In a call last year I had suggested that it was my goal that we reach a run rate of 10% to 12% of organic growth by the end of the fourth quarter for our core business. I am pleased that we substantially exceeded that goal. We believe that over the past year we have executed well in completing complimentary acquisitions and generating strong organic growth. I am confident that we can continue this execution strategy over the next year.
Finally I would like to note that yesterday we added two distinguished independent Directors to our Board; Eileen O’Shea Auen who was most recently CEO of APS Healthcare and has significant experience in the managed health care industry, Richard Feldt is CEO of Evergreen Solar a family company on NASDAQ and brings large experience with the renewable energy and clean technologies industry. Both Eileen and Rick have tremendous track records in growing companies in the healthcare and energy industries and we welcome their expertise and experience.
I would now like to ask John Wasson our Chief Operating Officer to review our new business and operating activities and to describe the way we are integrating our acquisitions and addressing the growth opportunities they provide.
Thank you Sudhakar and good evening. First let me give you an update on The Road Home contract.
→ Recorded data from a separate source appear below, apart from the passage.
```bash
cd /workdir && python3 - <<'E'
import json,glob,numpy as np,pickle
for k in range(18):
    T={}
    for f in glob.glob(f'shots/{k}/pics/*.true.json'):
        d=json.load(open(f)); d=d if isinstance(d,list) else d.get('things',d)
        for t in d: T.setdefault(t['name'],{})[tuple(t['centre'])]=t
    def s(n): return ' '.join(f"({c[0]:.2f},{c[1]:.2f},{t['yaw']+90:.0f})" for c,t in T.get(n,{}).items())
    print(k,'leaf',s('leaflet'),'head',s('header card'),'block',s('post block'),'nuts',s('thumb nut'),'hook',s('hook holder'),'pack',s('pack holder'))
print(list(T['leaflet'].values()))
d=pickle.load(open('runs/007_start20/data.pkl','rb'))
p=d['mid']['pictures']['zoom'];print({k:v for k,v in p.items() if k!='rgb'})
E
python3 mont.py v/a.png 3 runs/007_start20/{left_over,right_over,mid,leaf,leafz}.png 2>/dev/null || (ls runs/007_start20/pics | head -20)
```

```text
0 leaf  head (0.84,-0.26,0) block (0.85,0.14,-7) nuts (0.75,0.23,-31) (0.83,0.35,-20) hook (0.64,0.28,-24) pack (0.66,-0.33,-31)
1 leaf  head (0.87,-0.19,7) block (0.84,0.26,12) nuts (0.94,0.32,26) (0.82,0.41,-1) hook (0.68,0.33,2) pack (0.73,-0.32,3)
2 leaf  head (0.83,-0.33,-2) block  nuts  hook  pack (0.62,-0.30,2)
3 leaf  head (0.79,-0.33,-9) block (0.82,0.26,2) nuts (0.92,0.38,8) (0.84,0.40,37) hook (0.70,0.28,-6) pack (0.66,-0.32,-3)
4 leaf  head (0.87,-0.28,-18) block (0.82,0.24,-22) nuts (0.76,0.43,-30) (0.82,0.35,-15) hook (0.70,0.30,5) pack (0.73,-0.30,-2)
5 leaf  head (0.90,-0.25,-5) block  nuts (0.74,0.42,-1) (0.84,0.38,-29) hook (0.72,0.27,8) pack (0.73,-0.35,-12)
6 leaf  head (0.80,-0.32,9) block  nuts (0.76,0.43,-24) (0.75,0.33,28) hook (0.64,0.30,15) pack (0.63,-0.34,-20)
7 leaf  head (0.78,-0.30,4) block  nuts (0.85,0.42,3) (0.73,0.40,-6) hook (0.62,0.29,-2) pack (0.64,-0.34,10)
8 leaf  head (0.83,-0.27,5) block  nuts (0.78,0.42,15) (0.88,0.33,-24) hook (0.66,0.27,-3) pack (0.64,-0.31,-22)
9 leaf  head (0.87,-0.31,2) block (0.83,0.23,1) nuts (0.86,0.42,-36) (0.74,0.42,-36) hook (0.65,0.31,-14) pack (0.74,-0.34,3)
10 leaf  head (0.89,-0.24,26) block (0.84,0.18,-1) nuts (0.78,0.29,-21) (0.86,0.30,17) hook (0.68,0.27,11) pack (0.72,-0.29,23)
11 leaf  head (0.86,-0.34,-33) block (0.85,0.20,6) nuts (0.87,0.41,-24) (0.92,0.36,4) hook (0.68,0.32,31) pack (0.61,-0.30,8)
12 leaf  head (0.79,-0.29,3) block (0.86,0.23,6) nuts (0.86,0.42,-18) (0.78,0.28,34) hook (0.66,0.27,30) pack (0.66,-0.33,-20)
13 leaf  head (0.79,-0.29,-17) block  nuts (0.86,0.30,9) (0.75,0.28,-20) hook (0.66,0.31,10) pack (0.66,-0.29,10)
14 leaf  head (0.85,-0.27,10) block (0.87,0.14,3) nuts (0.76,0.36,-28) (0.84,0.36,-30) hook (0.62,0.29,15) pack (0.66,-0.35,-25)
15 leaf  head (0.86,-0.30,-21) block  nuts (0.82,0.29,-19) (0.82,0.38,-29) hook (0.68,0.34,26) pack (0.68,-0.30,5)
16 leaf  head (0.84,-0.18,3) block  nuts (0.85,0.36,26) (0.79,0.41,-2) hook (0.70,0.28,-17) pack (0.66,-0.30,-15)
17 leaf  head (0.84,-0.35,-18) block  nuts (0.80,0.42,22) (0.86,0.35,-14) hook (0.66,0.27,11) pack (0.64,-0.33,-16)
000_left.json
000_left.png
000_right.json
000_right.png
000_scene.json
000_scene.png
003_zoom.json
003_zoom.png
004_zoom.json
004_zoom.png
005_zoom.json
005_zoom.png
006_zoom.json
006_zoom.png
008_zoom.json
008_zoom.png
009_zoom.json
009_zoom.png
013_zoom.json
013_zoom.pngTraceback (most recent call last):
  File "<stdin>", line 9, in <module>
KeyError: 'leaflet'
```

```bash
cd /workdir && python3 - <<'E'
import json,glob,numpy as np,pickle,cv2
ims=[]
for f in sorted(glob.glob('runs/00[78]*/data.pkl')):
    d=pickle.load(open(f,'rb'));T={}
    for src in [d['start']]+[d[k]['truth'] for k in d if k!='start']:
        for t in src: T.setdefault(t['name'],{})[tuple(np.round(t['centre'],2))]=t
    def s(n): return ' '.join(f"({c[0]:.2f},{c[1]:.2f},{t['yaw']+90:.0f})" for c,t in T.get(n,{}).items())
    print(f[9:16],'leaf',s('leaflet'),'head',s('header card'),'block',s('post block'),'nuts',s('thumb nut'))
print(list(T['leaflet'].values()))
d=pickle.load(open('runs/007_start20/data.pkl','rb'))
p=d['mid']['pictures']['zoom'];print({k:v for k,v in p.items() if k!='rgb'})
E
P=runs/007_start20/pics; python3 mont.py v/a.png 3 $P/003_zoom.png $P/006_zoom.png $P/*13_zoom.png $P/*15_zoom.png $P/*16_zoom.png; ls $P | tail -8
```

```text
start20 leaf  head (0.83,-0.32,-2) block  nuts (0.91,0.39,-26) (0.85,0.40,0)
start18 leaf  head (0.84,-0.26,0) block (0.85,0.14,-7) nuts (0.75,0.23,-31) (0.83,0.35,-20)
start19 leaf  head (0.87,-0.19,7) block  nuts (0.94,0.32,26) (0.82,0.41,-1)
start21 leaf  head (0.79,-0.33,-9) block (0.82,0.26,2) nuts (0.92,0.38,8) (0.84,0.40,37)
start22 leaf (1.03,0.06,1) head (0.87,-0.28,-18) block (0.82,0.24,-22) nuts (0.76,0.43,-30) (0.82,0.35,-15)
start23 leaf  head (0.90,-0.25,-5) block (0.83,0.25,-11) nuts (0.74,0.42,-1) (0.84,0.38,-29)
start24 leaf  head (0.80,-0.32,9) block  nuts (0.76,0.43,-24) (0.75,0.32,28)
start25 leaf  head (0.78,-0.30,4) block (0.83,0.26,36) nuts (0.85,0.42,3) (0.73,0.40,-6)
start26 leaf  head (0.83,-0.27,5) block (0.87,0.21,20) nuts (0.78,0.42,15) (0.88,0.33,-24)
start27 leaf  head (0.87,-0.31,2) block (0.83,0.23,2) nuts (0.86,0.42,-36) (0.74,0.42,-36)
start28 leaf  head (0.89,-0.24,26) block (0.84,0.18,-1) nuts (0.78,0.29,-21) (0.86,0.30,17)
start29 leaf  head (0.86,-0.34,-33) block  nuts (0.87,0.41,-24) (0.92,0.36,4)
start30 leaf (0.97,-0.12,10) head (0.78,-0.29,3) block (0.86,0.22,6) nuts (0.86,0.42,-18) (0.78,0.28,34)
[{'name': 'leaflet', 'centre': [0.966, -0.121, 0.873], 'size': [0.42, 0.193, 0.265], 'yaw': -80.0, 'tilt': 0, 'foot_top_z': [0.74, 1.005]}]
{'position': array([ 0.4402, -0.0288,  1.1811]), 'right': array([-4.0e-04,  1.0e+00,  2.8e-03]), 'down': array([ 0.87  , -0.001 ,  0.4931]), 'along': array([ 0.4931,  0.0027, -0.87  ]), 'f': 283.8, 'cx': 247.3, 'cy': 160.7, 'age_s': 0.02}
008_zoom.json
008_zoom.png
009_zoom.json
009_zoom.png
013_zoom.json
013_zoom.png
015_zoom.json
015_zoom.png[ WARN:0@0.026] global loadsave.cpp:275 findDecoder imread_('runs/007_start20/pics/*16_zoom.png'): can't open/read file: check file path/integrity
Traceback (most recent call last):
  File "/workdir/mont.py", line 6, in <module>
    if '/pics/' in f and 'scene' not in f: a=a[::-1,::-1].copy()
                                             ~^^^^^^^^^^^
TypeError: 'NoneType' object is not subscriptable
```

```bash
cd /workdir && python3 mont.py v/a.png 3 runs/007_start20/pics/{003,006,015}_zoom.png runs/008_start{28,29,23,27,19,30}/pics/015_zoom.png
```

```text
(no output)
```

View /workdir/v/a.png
We completed 90,000 closings by the end of 2007 and we passed 100,000 closings milestone in early March, nearly nine months ahead of the original contract schedule. These closings have corresponded to over $6 billion in payment benefits to eligible homeowners. The seventh amendment to our original contract was executed in December, 2007 and increased its value by $156 million. This increase was necessitated by the need to process approximately 50% more homeowner applications than stipulated in our original contract.